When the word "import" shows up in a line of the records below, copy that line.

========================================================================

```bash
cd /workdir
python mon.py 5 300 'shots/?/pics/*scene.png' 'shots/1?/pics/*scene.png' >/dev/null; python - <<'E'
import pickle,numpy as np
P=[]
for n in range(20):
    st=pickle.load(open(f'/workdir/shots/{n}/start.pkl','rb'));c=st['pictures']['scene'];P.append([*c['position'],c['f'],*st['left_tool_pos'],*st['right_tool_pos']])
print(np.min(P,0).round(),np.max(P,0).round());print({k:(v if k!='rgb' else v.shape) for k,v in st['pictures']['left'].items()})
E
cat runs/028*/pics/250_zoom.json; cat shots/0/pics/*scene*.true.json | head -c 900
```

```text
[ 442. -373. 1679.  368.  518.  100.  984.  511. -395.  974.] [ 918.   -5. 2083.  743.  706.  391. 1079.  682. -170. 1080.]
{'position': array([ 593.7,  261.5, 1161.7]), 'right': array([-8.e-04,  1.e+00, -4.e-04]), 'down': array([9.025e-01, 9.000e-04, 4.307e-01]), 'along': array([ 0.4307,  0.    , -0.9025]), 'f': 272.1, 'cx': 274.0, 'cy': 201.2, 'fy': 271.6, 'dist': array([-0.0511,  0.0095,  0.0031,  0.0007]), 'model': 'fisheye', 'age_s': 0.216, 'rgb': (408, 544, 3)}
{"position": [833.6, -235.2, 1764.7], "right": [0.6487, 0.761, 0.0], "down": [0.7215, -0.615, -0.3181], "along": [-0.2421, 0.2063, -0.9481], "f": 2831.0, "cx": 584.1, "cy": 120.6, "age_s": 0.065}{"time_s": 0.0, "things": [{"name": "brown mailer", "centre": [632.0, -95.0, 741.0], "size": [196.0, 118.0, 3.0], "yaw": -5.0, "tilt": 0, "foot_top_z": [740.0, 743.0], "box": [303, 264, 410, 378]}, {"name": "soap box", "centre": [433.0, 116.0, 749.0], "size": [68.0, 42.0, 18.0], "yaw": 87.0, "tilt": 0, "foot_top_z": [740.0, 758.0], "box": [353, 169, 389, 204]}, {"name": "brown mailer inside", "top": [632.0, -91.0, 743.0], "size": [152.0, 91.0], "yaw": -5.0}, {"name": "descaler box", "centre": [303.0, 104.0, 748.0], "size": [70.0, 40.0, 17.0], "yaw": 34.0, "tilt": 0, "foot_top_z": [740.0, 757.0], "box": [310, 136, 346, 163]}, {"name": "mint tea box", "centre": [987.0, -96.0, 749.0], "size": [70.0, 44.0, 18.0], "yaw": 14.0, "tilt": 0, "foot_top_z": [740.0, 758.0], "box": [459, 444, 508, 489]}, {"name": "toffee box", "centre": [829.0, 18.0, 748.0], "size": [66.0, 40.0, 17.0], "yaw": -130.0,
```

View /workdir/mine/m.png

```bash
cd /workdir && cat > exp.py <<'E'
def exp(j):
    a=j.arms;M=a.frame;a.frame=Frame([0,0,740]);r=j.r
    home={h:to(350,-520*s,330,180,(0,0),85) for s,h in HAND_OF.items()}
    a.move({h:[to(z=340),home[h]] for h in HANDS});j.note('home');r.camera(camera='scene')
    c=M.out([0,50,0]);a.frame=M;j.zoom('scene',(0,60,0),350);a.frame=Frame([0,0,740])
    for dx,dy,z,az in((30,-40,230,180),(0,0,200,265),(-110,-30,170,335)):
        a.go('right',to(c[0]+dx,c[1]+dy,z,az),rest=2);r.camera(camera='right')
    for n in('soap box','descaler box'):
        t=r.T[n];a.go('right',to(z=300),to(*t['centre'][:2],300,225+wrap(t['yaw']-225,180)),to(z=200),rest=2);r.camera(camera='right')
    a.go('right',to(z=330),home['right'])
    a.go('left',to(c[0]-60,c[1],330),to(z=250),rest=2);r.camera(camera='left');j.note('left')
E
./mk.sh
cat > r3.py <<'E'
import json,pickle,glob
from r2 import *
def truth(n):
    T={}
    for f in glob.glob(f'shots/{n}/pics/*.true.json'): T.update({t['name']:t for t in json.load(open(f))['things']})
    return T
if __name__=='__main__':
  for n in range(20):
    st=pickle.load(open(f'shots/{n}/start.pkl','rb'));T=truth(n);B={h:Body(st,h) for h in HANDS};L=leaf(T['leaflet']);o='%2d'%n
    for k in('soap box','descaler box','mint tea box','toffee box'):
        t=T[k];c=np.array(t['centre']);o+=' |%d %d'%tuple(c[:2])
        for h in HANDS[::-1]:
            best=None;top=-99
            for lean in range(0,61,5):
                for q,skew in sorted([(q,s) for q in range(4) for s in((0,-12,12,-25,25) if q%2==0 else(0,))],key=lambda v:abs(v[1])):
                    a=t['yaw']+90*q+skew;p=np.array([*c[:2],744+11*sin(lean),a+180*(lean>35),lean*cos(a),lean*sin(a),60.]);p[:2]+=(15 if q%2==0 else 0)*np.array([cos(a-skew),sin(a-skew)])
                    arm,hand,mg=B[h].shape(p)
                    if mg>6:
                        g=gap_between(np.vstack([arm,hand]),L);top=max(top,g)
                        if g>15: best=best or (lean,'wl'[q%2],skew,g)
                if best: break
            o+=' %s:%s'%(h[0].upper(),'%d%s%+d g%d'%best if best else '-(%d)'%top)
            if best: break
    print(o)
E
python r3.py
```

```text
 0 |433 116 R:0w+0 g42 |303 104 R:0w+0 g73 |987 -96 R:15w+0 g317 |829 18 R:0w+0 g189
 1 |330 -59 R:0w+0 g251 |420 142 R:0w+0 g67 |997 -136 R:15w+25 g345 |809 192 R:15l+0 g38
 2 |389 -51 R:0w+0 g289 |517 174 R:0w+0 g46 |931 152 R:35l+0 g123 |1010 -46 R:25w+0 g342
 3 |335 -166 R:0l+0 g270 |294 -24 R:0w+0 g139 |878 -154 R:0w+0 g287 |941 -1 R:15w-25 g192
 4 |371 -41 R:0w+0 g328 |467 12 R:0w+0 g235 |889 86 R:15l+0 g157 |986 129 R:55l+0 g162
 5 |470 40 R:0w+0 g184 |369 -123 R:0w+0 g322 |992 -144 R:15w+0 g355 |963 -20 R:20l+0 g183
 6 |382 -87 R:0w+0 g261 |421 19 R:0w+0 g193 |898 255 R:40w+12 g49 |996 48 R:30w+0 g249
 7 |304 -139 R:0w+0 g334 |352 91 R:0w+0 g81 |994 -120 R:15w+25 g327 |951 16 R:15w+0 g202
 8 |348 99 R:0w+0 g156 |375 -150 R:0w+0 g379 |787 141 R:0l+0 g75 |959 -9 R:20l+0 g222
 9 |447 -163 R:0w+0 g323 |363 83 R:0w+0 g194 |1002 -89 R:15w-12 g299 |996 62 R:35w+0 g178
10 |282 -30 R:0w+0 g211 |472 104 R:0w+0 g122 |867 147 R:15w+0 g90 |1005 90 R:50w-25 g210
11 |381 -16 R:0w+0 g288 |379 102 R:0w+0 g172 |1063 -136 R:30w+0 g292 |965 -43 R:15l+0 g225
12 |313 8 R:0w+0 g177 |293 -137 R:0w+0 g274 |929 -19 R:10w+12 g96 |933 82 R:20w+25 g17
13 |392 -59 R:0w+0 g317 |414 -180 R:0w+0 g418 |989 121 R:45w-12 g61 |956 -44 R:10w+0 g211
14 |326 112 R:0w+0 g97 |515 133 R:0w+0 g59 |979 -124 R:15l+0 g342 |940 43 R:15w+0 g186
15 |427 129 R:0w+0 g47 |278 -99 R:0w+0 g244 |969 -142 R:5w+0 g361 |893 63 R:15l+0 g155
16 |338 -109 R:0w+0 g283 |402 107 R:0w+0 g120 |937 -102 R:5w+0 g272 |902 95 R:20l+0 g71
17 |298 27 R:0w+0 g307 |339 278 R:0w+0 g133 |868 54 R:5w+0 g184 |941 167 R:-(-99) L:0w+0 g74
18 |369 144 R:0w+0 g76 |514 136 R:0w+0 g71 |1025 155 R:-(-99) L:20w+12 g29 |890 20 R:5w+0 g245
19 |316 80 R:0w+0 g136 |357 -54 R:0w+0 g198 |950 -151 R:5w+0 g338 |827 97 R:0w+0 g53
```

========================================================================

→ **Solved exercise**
import pickle,numpy as np
import json,pickle,glob
from r2 import *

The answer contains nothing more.